There is a sly moral one-upmanship baked into Burney's line: it takes a familiar genteel pose - scorning money as vulgar - and flips it into an indictment. “To despise riches” can be “philosophic,” she allows, but the phrasing drips with suspicion. Philosophy, in this framing, becomes a kind of parlor performance: easy to claim when you are insulated from the consequences of want, or when disdain for wealth doubles as a badge of refinement.

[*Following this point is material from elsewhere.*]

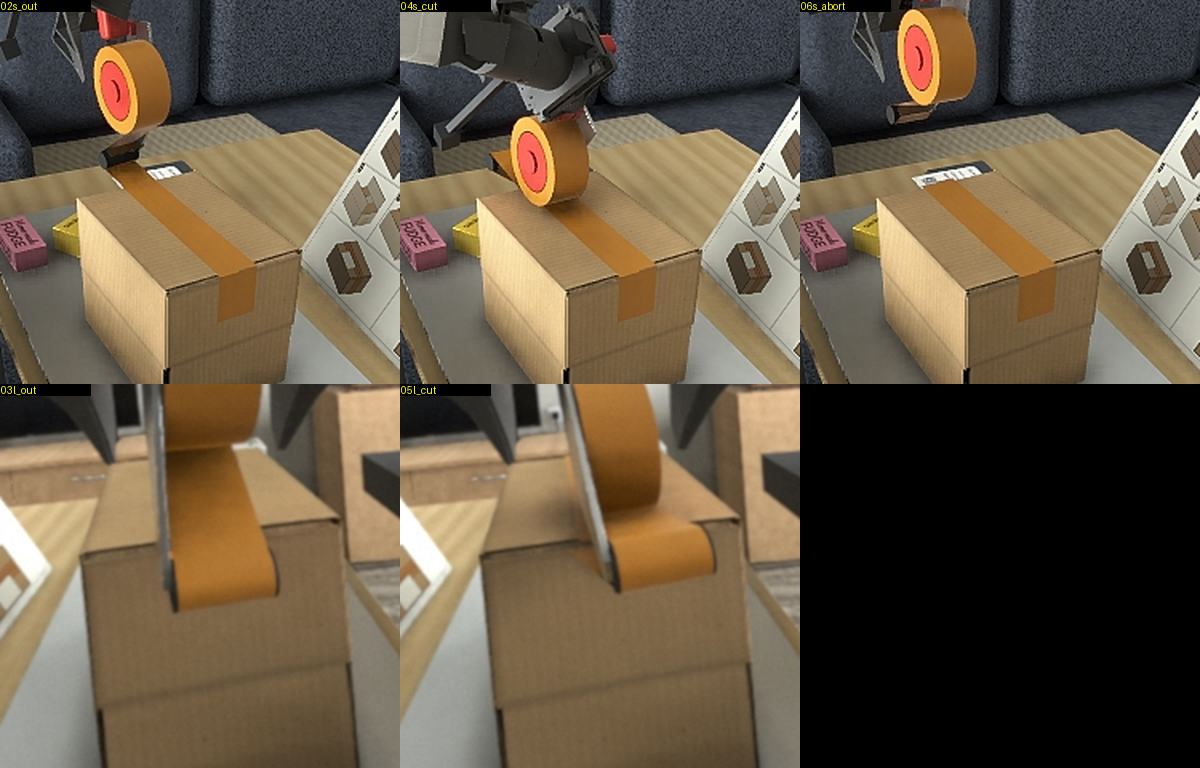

The real ethical test, Burney argues, is practical. “To dispense them worthily” shifts the focus from private purity to public responsibility. It’s not enough to be untempted by money; you have to be accountable for what money can do. That word “dispense” matters: it implies stewardship, distribution, and judgment, not self-indulgence. And “worthily” is the knife edge - wealth is morally legible only through how it moves, who it reaches, and whether it alleviates harm rather than polishing status.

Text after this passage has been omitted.